Back in April, Sanofi CEO Chris Viehbachersaid he planned to sell off some of the company’s mature products to make room for higher-value “bolt-on” acquisitions. Rumors about potential buyers immediately started flying. Analysts estimated the drugs could fetch $8 billion or more.

 
Now it appears Sanofi’s plan has stalled. According to anonymous insiders who spoke to Bloomberg, top managers at the company cannot come to an agreement about how to move forward with the sale.
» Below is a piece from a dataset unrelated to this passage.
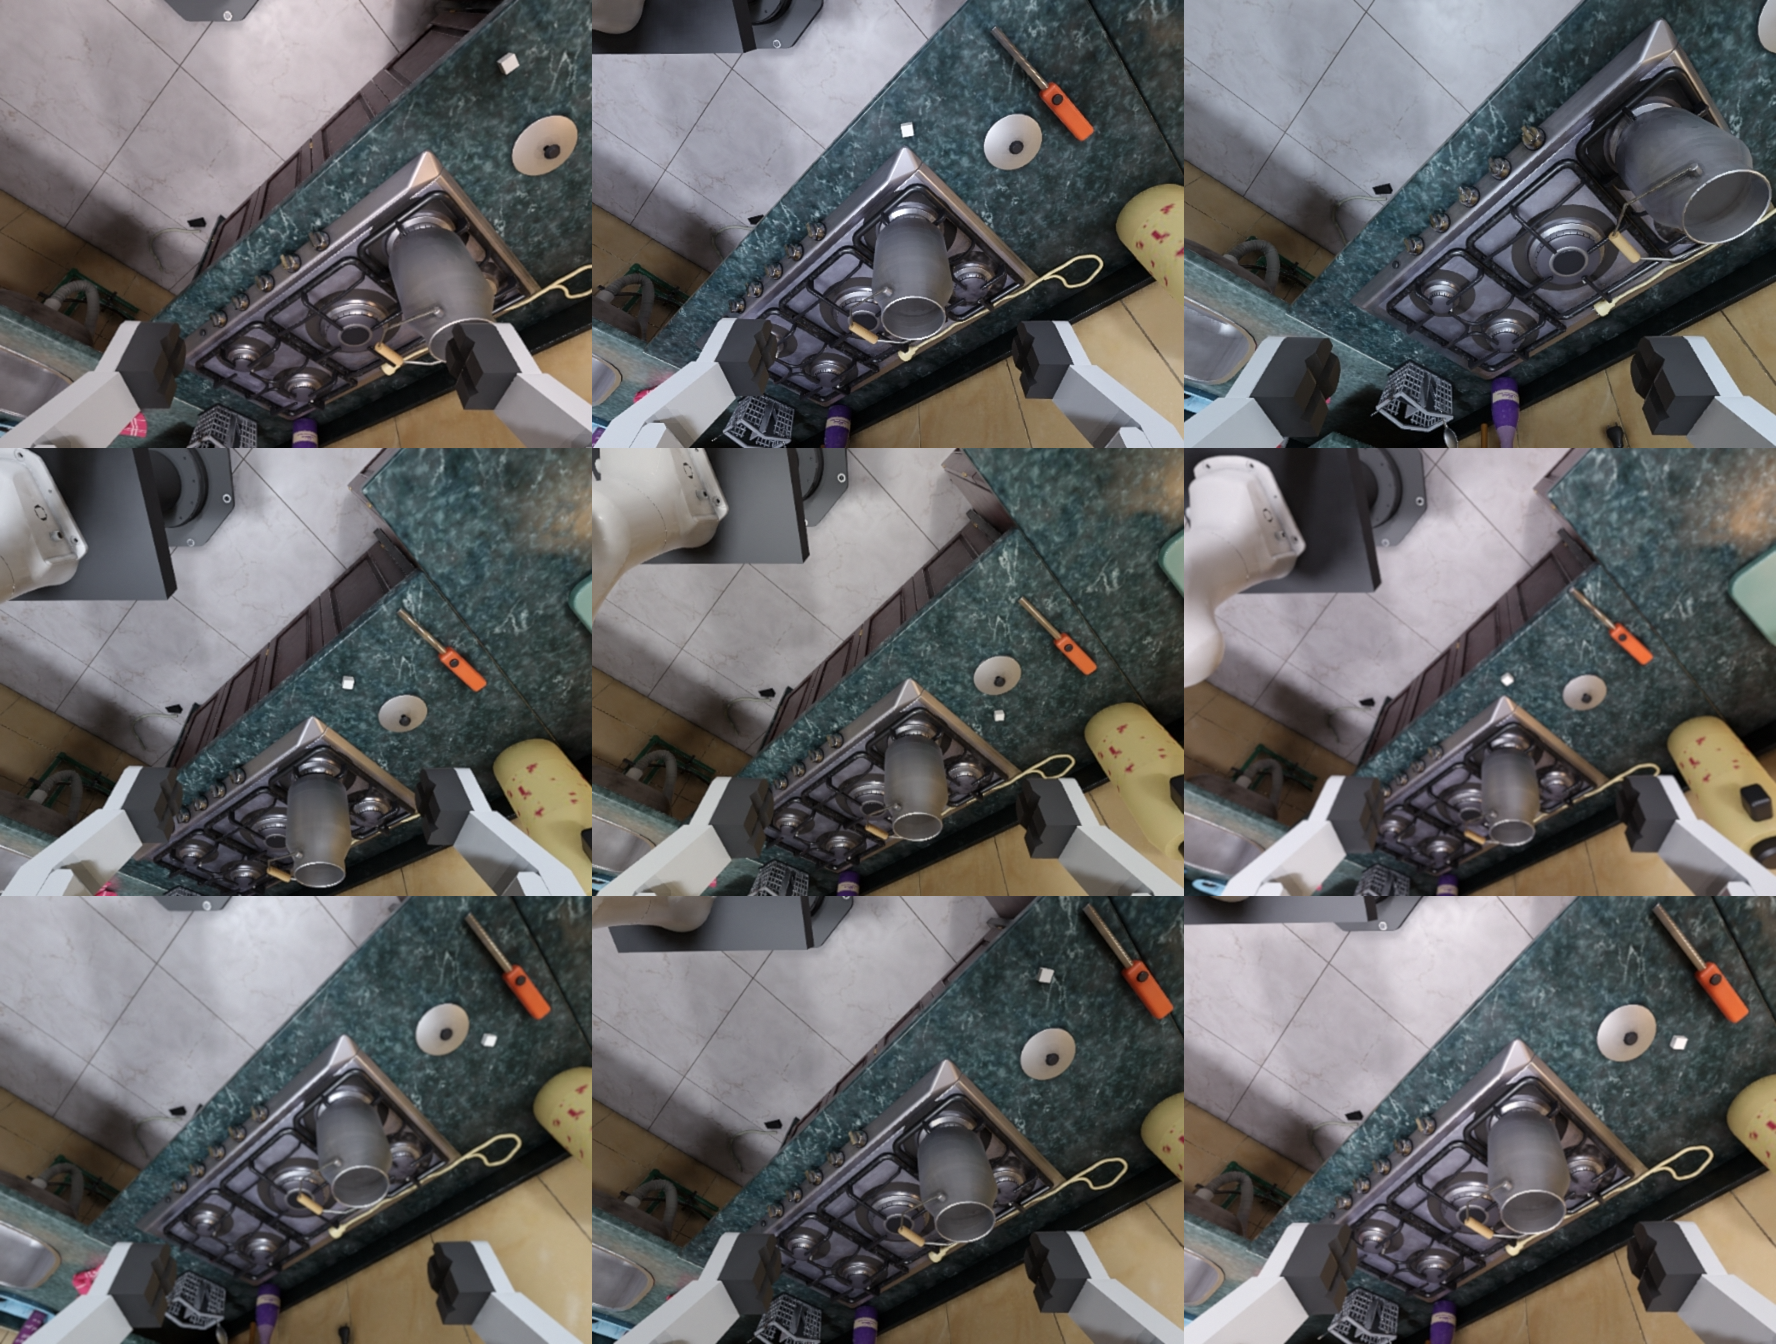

The assets that were to have been carved out under the plan, nicknamed Phoenix earlier this year, included four factories, two distribution centers and several hundred employees, making it so complex that internal squabbles have made a deal highly unlikely in the near future, according to Bloomberg.
 
The prospect of a Sanofi spinoff had attracted quite a bit of interest. Sanofi hired adviser Evercore Partners to handle the sale, which included treatments for high blood pressure and cardio-metabolic diseases. Discussions quickly followed with the likes of Mylan, Abbott Laboratories, and private equity firms KKR, Blackstone and TP
 
Sanofi was far from alone in its plan to jettison mature products. Merck, AstraZeneca and GlaxoSmithKline have also moved to slim down their portfolios and make room for new, higher-margin products. In September, AstraZeneca pulled off a small deal, selling 18 drugs it was no longer marketing to specialty generics maker IGI Laboratories for $500,000 up front, plus $6 million in milestones and up to $3 million in royalties.
 
Earlier this year, it appeared private equity firms would be lining up to make multibillion-dollar deals for mature product portfolios and other pharma spinoffs. Carlyle Group, after all, did spend $4 billion on Johnson & Johnson’s Otho Clinical Diagnostics unit. But private equity deals have been sparse since then, and some analysts question whether those firms have the wherewithal to turn tired products into anything of significant value.
 
As for Sanofi, it has not held serious talks with any potential buyers in weeks, the insiders told Bloomberg. The company had been weighing the possibility of forming a partnership to market the portfolio, but it hasn’t really followed up on that either. In fact, no formal plan for dealing with the old assets has even been presented to the company’s board of directors, the insiders report. Sanofi has yet to comment.